I have a python script that outputs a long list of files.

The script is ran from bash, and at the end i need to assign the last three files each to a specific variables.

I'm able to capture the output into a bash Variable, but then when I try to pipe it to 'tail' command, it seems to be one line only?

I've tried tips i've seen around, but can't seem to figure out how to work on an individual line basis with output.

it seems that any python output will be interpreted as one line?

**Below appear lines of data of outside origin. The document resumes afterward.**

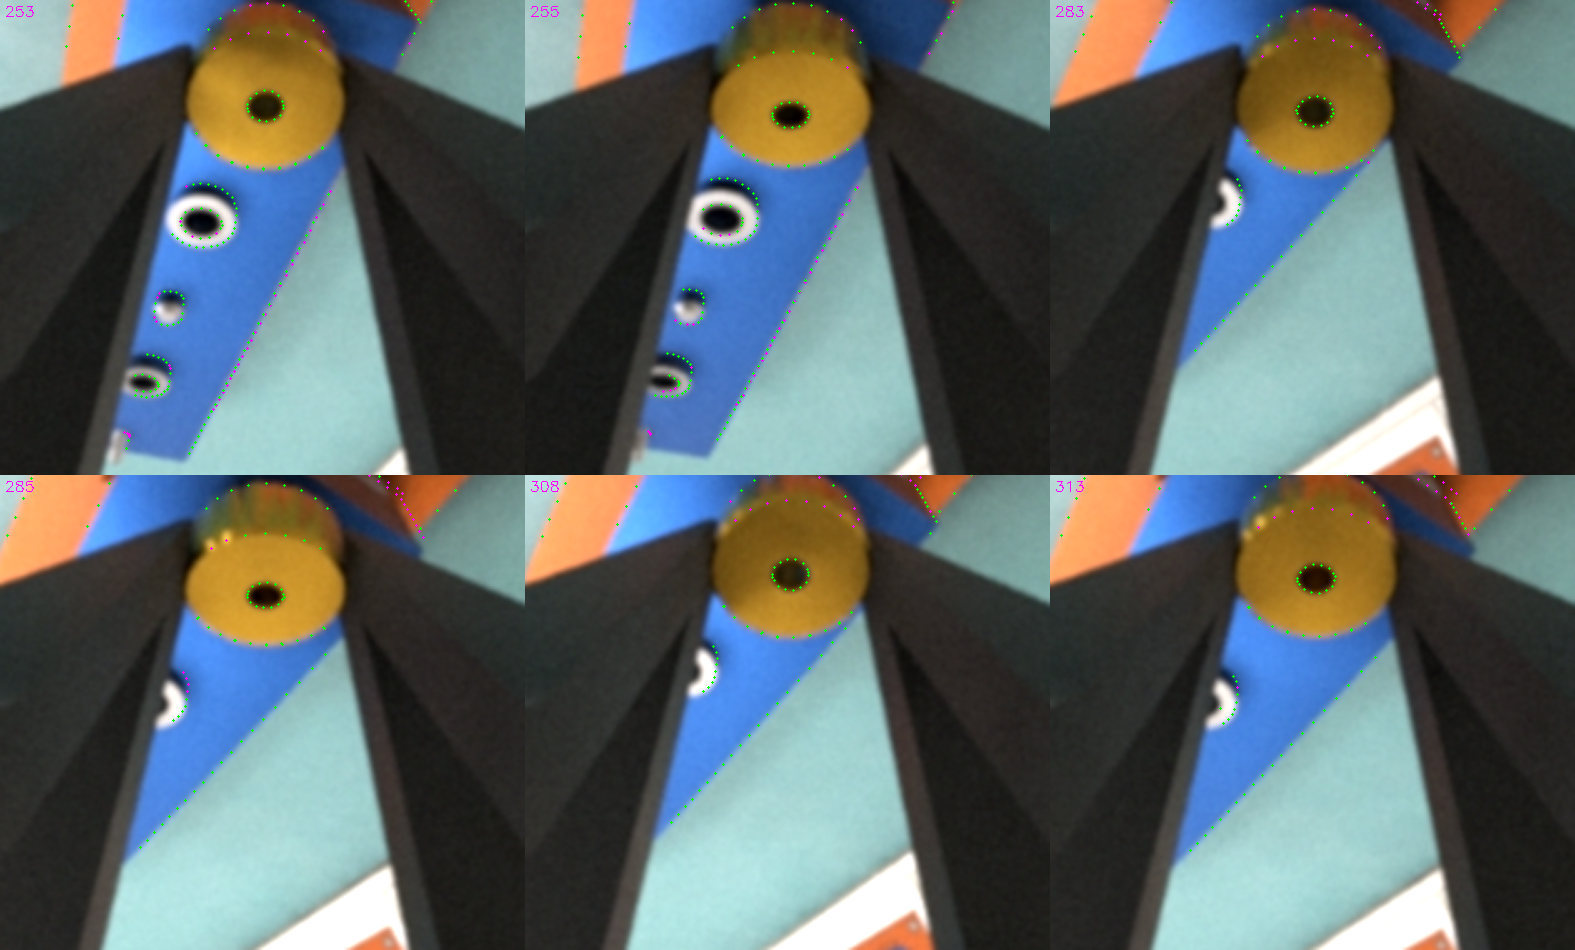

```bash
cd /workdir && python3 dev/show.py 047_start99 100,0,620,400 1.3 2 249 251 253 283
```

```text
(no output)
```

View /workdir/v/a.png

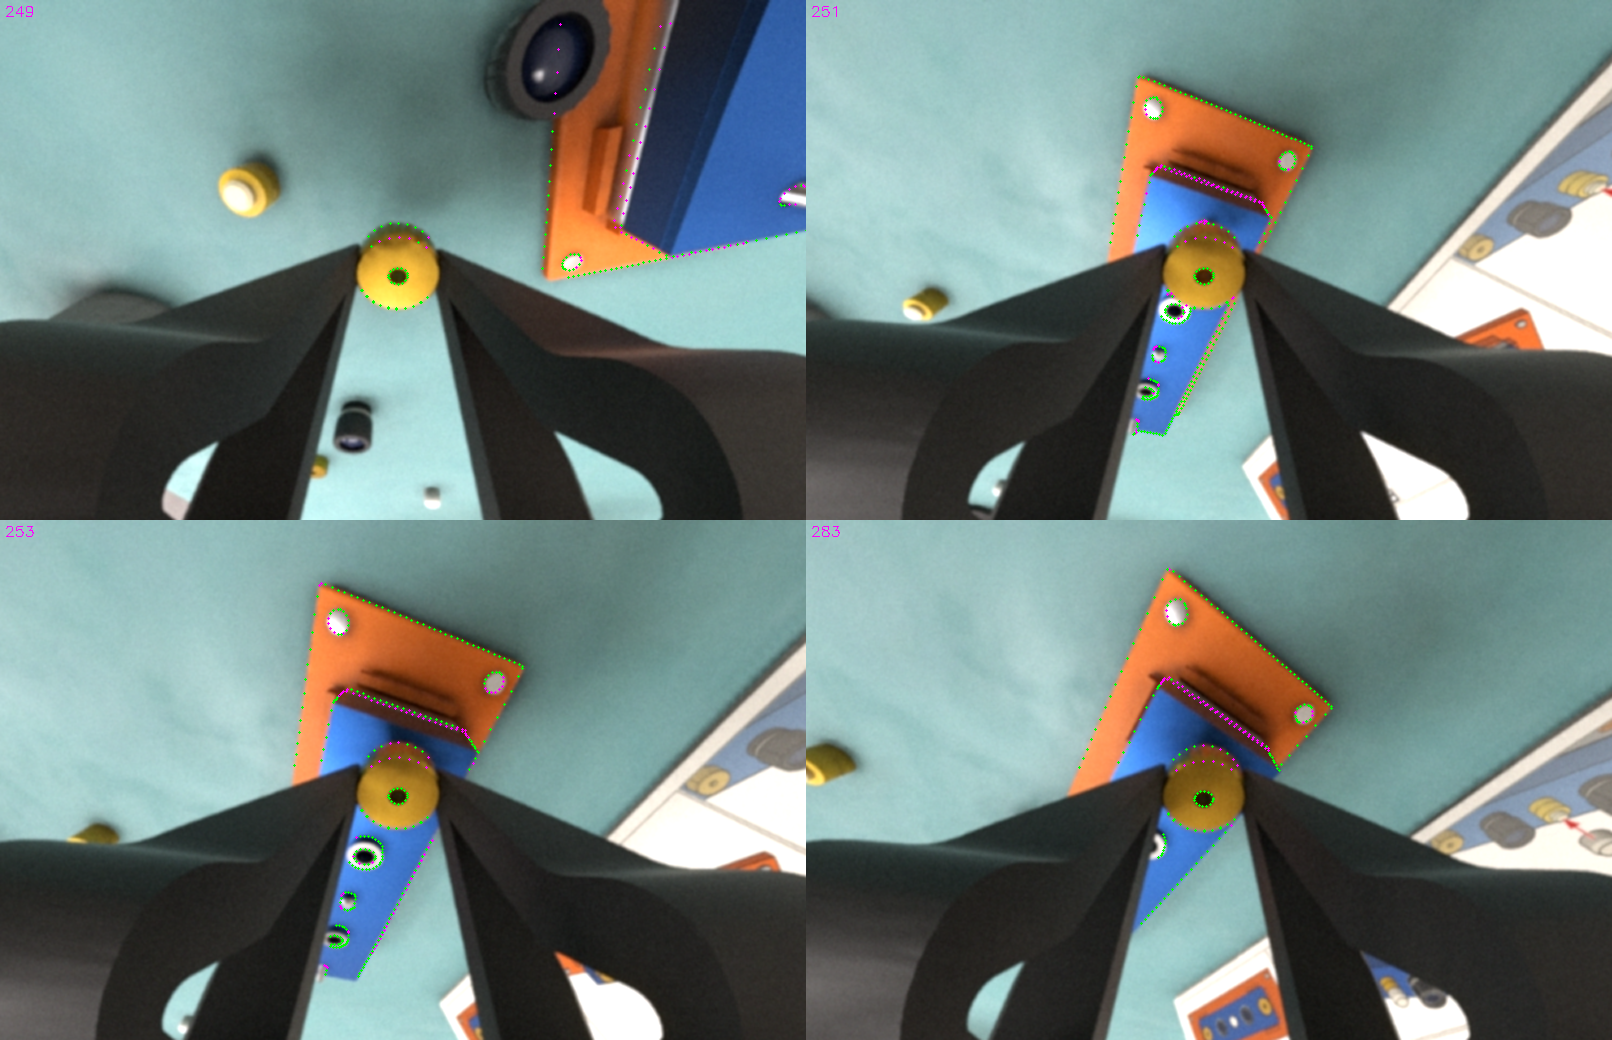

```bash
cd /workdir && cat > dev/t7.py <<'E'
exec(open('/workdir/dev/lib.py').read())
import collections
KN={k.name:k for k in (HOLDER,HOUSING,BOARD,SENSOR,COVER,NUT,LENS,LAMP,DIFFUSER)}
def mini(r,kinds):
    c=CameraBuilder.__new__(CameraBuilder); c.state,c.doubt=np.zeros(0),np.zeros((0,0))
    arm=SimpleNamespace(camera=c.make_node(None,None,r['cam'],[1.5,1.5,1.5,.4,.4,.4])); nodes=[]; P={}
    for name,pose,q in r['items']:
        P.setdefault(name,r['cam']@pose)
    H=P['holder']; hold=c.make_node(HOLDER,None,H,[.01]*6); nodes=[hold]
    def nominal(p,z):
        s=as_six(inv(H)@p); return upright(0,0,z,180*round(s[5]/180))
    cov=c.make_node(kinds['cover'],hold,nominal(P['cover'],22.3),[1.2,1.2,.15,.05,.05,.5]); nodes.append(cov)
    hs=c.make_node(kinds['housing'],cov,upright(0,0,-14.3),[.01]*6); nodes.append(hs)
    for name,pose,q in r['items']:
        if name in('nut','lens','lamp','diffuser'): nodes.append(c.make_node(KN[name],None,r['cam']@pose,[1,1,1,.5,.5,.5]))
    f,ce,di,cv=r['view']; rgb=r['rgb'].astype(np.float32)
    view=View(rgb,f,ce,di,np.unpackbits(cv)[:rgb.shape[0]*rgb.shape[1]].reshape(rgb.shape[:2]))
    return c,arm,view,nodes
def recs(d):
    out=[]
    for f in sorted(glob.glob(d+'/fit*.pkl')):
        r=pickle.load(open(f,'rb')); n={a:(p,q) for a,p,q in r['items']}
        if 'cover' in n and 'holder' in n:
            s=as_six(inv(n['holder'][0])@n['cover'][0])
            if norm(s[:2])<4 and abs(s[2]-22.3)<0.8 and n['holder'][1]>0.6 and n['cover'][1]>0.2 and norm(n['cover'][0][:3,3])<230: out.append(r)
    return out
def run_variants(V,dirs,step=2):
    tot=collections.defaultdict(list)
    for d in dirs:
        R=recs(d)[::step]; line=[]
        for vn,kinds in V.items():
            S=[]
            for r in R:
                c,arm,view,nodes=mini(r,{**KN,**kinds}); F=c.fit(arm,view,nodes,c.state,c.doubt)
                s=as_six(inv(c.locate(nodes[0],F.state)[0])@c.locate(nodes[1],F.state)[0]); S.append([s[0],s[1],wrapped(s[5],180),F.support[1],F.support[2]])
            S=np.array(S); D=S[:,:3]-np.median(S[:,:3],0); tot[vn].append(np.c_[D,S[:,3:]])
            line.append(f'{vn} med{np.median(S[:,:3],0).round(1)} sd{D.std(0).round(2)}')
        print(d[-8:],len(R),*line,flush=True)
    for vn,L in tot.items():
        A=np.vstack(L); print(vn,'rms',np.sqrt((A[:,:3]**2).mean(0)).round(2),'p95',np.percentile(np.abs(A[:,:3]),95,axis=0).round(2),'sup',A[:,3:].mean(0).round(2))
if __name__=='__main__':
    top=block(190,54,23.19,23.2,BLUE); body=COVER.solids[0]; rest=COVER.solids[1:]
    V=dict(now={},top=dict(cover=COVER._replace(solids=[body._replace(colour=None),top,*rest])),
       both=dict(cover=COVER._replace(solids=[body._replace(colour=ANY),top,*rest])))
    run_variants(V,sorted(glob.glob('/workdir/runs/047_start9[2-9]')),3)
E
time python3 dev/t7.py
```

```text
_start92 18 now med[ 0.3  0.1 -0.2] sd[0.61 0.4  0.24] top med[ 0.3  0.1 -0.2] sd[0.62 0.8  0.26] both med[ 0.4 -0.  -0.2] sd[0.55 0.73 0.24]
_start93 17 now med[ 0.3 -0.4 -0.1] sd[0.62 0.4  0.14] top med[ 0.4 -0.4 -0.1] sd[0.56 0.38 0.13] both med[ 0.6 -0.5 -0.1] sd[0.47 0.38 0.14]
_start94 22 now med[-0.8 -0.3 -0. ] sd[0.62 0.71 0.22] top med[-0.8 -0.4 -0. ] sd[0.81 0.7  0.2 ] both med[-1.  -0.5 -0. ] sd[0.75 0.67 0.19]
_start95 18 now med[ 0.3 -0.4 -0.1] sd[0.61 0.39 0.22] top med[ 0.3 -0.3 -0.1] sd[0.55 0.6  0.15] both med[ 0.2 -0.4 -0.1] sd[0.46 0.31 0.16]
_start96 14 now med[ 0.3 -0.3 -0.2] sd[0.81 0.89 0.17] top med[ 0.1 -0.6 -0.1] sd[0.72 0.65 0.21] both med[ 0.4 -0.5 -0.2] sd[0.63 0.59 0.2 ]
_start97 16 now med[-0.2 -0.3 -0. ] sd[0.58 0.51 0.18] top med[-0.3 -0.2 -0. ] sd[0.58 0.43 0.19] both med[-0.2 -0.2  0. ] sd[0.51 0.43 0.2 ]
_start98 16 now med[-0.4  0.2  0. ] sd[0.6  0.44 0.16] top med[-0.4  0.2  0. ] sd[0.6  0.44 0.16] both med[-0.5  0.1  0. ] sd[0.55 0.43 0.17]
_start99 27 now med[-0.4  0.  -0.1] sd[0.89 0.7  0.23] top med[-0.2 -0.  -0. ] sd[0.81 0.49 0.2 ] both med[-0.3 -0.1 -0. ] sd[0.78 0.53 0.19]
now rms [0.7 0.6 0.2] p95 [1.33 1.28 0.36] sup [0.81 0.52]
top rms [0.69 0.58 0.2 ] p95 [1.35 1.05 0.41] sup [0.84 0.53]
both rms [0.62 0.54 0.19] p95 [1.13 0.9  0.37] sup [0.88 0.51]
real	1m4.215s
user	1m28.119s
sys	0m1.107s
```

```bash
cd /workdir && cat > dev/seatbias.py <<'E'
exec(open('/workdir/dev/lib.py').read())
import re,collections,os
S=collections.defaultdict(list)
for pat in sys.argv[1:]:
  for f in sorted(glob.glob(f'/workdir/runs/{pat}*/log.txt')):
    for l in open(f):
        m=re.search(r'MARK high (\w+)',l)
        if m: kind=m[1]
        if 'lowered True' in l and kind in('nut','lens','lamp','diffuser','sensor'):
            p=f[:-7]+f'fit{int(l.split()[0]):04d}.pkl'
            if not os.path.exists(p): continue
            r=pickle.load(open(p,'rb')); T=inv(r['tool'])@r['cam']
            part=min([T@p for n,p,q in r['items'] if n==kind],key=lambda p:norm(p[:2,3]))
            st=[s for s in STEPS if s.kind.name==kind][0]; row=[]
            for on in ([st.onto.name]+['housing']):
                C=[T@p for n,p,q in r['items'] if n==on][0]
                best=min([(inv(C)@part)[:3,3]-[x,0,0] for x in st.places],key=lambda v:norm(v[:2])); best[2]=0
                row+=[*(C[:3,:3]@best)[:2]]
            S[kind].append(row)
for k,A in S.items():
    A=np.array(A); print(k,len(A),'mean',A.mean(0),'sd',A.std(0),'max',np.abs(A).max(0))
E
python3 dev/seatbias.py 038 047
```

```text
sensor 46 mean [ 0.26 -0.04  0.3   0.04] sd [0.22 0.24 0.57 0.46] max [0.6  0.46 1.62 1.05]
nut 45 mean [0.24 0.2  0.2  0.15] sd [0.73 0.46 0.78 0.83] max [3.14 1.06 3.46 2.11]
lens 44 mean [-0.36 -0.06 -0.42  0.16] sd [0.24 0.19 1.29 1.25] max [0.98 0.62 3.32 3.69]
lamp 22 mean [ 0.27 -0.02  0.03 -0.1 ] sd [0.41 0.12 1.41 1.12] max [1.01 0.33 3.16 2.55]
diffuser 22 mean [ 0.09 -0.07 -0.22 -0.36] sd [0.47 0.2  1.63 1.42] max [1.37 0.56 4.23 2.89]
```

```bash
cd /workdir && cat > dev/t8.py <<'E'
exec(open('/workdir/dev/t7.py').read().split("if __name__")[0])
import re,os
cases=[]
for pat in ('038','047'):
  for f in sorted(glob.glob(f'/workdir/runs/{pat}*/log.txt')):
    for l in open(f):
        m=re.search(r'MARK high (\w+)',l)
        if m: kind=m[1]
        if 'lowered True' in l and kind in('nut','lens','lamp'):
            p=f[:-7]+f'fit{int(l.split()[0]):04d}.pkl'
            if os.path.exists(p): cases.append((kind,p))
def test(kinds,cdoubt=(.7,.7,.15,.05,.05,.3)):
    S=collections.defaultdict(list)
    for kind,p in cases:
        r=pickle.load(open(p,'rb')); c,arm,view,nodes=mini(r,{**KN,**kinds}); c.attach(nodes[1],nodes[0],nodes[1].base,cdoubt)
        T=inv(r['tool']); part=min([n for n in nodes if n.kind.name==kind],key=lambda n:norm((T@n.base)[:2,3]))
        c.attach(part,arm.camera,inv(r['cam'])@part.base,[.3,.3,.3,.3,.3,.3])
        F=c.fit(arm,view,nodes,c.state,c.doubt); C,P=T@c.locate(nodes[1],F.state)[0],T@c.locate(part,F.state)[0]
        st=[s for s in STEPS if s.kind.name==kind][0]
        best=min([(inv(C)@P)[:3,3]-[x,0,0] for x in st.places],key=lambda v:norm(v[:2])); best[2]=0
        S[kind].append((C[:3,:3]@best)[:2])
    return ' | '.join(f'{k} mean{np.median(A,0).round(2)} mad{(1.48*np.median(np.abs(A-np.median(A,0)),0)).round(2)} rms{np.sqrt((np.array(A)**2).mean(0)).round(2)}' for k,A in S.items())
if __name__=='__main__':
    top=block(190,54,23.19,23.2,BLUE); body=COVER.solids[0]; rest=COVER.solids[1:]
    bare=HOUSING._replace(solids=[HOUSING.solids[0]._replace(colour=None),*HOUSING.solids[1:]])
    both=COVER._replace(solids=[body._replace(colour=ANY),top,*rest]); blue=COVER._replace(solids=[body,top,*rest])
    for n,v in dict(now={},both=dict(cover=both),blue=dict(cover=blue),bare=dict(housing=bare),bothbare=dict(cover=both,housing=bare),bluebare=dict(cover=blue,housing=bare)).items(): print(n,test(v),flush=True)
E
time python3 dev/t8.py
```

echo "TESTING sample multi-line python output"
OUTPUT=$(python -c "for i in range(5): print(i)")

# check output
echo "$OUTPUT"

variable3=$(echo $OUTPUT | tail -1)

echo "VARIABLE CAPTURED"
echo $variable3

here is what i get: enter image description here

But I actually need to capture variable1 as 3rd line from end, variable2 as 2nd line from end and variable3 as 3rd line from the end

So that in the above example at the end the desired result is:

variable1 = 2
variable2 = 3
variable3 = 4

in order to pass these variables to next stage of the script...

CodePudding user response:

You have get quoting right, this will assign 4 to variable3:

variable3="$(echo "$OUTPUT" | tail -1)"
echo "$variable3"

Similarly, to get variable2:

variable2="$(echo "$OUTPUT" | tail -2 | head -1)"

And variable1:

variable1="$(echo "$OUTPUT" | tail -3 | head -1)"

To sum up, your script should be:

#!/usr/bin/env bash

echo "TESTING sample multi-line python output"
OUTPUT="$(python -c "for i in range(5): print(i)")"

# check output
echo "$OUTPUT"

variable3="$(echo "$OUTPUT" | tail -1)"
variable2="$(echo "$OUTPUT" | tail -2 | head -1)"
variable1="$(echo "$OUTPUT" | tail -3 | head -1)"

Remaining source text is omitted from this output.